- Born: Lac St-Jean
- Education: Royal Military College of Saint-Jean Royal Military College of Canada Canadian Forces College
- Spouse: Major (Retired) Karine Chayer
- Children: Maxym, Pier-Alex, Roxanne and Maud.
- Military career
- Allegiance: Canada
- Branch: Canadian Army
- Service years: 1988–present
- Rank: Brigadier-General
- Commands: Royal Military College of Canada (RMC); Second Canadian Division Support Group; National Support Element (NSE) for OP ATHENA;
- Conflicts: War in Afghanistan
- Awards: Officer of the Order of Military Merit Military Meritorious Service Medal Canadian Forces' Decoration

= Sébastien Bouchard =

Canadian Army Brigadier General

Sébastien Bouchard is a Canadian Army brigadier-general who serves as Commandant of the Royal Military College of Canada (RMC).
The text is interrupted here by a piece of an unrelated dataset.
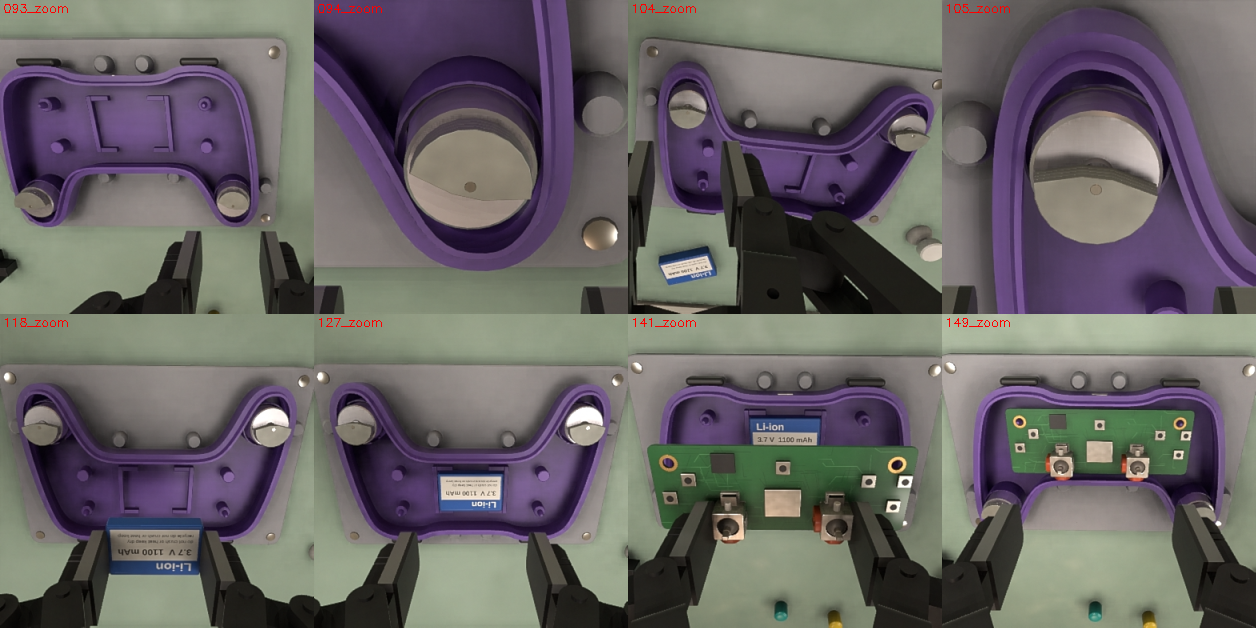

He served previously as Commanding Officer of the Second Canadian Division Support Group in Montreal, as Deputy Chief of Staff (Strategic) at the Canadian Joint Operations Command, and as the Commanding Officer for National Support Element (NSE) for OP ATHENA

== Career and education ==
Bouchard graduated from the Royal Military College of Canada with a bachelor's degree in mechanical engineering, and would later obtain his master's degree in defense studies from the Canadian Forces College.

Bouchard served as Commandant of RMC during the COVID-19 pandemic and made the decision to send most officer cadets to learn from home during the duration of the pandemic.

On February 9, 2021, Bouchard announced his intention to retire from the Canadian Armed Forces.